Comer o cenar de improvisado en un restaurante de la Malva-rosa un domingo a mediodía es ya un recuerdo. En el primer fin de semana de agosto tras la pandemia de la covid-19, la afluencia en la playa valenciana ha descendido casi a la mitad respecto a la misma fecha en 2019. Un verdadero drama para la economía que ve cómo su principal cliente, los turistas extranjeros, no llegan. «Ahora tendríamos un 90 % de clientes europeos y en estos momentos no debe llegar al 20 %, como mucho», dice Pablo, maître del restaurante Tridente. Ha visto cómo en las últimas semanas la afluencia descendía en el restaurante que regenta. Julio comenzó con mucha fuerza y movimiento de personas, pero los brotes de contagios por la covid-19 y las restricciones europeas han terminado por complicar un verano ya de por sí atípico.

El ejemplo lo da el mismo maître: «Todos los años contratamos a tres personas para la sala y tres más para cocina, pero este año nos estamos apañando los que estamos en plantilla». De hecho, según reconoce, las reservas para comer en fin de semana se mantienen pero con «llenos simples». Se acabó aquello de comer por turnos y doblar el horario de las comidas. En el caso de los desayunos, si el año pasado se servían unos 90 al día en Tridente, ahora apenas llegan a los 30. «Salvaremos la temporada y puede que con nota, pero las pérdidas han sido brutales», sentencia Pablo.

En este mismo sentido se expresa Verónica, compañera de Pablo pero en Hotel Neptuno. El fin de semana han estado completos, pero ayer domingo la mitad de los huéspedes recogió sus maletas y de 90 habitaciones, la mitad se quedó vacía. «Así se mantendrá toda la semana», prevé.
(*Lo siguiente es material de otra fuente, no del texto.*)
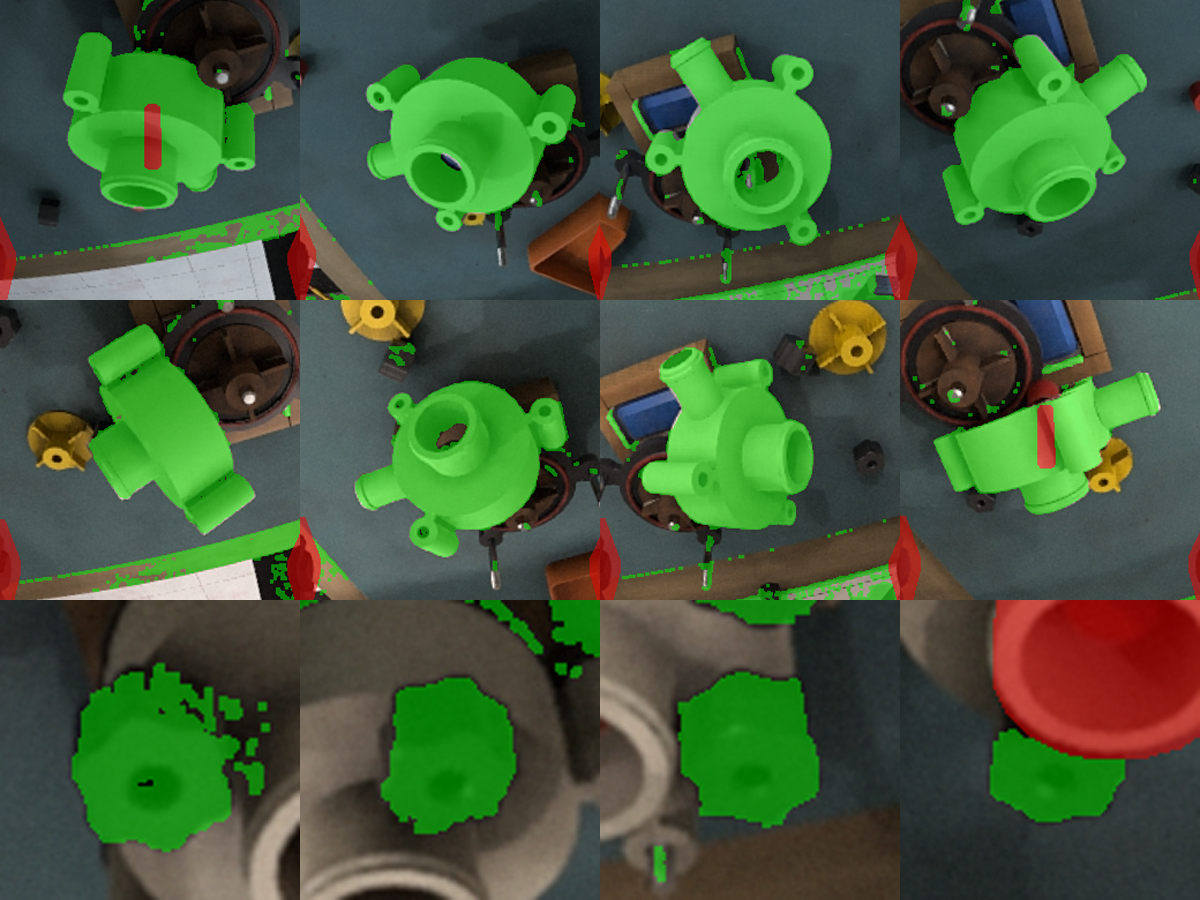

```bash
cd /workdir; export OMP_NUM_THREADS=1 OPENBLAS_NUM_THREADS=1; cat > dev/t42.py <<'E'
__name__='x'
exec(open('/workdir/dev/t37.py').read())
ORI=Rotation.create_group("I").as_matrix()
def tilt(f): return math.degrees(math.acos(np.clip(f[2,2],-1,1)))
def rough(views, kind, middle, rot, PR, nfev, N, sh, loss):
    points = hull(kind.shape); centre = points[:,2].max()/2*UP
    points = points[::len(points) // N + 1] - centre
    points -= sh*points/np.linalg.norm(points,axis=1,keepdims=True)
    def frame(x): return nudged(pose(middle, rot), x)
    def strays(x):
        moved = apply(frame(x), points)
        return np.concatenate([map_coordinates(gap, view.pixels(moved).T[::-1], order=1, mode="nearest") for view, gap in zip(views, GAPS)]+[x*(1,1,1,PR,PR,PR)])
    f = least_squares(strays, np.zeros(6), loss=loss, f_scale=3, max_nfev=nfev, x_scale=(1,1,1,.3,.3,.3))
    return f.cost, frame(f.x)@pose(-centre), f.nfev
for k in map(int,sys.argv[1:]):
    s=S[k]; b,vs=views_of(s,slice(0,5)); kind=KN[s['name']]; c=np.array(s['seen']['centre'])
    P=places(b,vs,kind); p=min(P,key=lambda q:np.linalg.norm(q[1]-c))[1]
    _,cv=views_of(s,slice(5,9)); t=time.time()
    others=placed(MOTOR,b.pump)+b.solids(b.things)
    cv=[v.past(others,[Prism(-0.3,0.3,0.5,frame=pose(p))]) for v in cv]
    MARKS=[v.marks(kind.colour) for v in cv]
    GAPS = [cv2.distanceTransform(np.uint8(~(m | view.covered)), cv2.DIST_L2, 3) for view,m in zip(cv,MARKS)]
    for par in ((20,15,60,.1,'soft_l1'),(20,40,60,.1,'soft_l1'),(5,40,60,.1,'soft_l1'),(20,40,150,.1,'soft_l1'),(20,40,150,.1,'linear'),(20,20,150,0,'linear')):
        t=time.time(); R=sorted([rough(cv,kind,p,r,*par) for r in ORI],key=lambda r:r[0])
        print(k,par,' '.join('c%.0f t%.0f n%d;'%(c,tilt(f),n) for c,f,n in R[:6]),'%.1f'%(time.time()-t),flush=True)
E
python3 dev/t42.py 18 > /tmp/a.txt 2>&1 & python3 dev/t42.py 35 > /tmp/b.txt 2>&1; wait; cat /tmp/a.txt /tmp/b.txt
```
La incertidumbre por la que los hosteleros pasan es la misma que los clientes, por lo que la recepcionista reconoce que el tipo de reservas ha cambiado por completo. Este año son todas de última hora, cuando uno ya sabe si va a poder viajar o si se va a encontrar con restricciones. De hecho, la mayor parte de las cancelaciones que se han producido la última semana han sido la de turistas extranjeros y sobreviven gracias a los nacionales. «De Italia casi no llegan personas, los ingleses ni se les ve y son los franceses los que más se están dejando ver», reconoce Verónica.

En la playa, alrededor de las 13 horas, los bañistas comienzan a salir hacia el paseo. Es el caso de Ana, de Madrid, que apura las horas antes de volver a la capital ayer por la tarde. Sus padres están aquí y vino a verles el fin de semana y se lo ha pasado en la playa. «El viernes y el sábado había más gente que hoy-por ayer-», reconoce, y asegura que ha encontrado la Malva-rosa más vacía que otros años. No es una percepción errónea. Oleh, Svetlana e Ilya también se secan en el paseo mientras explican que hace dos semanas costaba encontrar huecos cerca del mar: ayer podían elegir estar cerca del agua o más retirados.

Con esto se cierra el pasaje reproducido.